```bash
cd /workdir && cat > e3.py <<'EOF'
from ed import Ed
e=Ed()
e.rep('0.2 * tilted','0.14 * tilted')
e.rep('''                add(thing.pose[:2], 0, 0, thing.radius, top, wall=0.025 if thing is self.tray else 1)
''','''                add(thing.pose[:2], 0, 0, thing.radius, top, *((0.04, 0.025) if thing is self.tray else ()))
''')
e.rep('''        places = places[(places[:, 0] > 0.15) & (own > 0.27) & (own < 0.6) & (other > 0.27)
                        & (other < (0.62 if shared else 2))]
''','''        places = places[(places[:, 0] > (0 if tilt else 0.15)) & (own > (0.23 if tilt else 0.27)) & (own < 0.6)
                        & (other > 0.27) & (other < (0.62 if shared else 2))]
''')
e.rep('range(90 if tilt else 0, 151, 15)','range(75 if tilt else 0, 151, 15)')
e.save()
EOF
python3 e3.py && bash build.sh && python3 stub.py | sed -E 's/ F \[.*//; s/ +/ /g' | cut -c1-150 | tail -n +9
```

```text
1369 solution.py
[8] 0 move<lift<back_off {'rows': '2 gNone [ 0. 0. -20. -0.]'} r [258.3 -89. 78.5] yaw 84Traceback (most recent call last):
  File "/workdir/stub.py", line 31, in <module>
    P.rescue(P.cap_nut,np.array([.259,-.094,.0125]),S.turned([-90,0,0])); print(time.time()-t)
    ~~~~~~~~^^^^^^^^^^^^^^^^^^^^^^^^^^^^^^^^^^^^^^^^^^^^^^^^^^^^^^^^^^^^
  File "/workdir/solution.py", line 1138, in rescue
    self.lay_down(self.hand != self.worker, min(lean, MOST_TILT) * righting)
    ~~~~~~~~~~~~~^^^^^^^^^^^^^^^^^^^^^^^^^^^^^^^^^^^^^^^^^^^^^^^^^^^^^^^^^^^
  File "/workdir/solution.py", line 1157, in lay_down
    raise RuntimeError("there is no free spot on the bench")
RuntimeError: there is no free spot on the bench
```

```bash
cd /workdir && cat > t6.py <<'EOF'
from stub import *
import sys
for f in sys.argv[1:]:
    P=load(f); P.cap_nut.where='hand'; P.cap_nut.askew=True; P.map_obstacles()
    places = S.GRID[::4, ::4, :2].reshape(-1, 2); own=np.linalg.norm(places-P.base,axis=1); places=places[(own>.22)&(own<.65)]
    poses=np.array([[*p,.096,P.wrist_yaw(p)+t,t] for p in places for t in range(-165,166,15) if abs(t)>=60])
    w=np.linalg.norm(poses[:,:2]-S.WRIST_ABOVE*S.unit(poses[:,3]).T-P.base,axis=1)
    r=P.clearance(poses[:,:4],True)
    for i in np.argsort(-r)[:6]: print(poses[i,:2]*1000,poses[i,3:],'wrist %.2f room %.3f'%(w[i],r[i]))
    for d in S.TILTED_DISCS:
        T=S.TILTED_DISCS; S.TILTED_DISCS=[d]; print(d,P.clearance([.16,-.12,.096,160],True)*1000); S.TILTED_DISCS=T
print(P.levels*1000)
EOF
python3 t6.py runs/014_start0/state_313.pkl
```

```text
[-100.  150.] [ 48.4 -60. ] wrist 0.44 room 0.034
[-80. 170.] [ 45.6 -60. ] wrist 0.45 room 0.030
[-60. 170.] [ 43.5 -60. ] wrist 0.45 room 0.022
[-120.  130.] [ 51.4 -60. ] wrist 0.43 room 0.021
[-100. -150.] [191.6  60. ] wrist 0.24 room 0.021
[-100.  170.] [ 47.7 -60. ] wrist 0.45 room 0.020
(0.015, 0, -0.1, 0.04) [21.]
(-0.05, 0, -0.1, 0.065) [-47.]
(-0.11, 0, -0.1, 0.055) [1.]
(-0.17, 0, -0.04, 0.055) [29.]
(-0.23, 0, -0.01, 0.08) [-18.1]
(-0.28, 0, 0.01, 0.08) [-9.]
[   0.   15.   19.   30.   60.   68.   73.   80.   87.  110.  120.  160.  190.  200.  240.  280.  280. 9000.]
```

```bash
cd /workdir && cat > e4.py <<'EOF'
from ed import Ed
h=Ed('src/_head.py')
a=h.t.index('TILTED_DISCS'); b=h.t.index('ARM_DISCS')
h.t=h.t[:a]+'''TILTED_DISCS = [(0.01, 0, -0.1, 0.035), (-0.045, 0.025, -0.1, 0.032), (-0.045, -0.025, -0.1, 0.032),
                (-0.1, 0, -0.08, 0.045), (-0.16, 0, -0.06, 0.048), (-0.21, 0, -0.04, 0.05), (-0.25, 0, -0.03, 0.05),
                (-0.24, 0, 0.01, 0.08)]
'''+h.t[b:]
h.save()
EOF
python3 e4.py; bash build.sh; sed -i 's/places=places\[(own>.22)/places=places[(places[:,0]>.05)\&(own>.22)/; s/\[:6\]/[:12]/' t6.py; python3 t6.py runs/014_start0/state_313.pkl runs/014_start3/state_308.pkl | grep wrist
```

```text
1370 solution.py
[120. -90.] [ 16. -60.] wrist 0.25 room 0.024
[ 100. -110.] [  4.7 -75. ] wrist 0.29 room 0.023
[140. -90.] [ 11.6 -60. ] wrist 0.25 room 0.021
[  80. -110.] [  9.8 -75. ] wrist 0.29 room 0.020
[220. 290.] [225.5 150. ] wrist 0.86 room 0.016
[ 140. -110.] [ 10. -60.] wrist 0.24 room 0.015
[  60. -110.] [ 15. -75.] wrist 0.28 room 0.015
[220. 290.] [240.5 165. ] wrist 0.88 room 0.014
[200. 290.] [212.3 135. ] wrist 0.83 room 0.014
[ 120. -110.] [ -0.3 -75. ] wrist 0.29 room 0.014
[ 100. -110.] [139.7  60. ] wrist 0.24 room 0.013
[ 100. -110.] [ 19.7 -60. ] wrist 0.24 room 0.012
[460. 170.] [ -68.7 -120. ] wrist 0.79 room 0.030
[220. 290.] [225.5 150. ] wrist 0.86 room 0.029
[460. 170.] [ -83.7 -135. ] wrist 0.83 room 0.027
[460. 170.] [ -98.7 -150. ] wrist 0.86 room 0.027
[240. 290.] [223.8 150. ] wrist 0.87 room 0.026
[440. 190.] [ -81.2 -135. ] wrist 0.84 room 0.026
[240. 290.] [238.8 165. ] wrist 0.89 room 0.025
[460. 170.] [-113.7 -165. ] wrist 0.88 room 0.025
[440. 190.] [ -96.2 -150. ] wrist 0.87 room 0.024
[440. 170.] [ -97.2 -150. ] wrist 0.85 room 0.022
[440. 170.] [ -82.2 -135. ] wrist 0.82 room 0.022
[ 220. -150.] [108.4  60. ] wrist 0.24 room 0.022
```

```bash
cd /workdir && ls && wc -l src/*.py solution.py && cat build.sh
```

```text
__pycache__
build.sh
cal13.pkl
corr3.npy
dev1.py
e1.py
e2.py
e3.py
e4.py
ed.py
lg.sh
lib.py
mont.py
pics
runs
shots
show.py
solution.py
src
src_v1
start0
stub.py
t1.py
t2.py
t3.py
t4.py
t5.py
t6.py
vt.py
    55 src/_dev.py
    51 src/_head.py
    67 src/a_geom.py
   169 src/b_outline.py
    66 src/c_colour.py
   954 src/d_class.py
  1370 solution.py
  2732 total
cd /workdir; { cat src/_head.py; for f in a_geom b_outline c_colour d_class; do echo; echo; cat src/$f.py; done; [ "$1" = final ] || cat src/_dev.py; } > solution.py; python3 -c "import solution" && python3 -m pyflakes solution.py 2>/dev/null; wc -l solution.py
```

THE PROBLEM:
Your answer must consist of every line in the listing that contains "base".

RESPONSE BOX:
    places = S.GRID[::4, ::4, :2].reshape(-1, 2); own=np.linalg.norm(places-P.base,axis=1); places=places[(own>.22)&(own<.65)]
    w=np.linalg.norm(poses[:,:2]-S.WRIST_ABOVE*S.unit(poses[:,3]).T-P.base,axis=1)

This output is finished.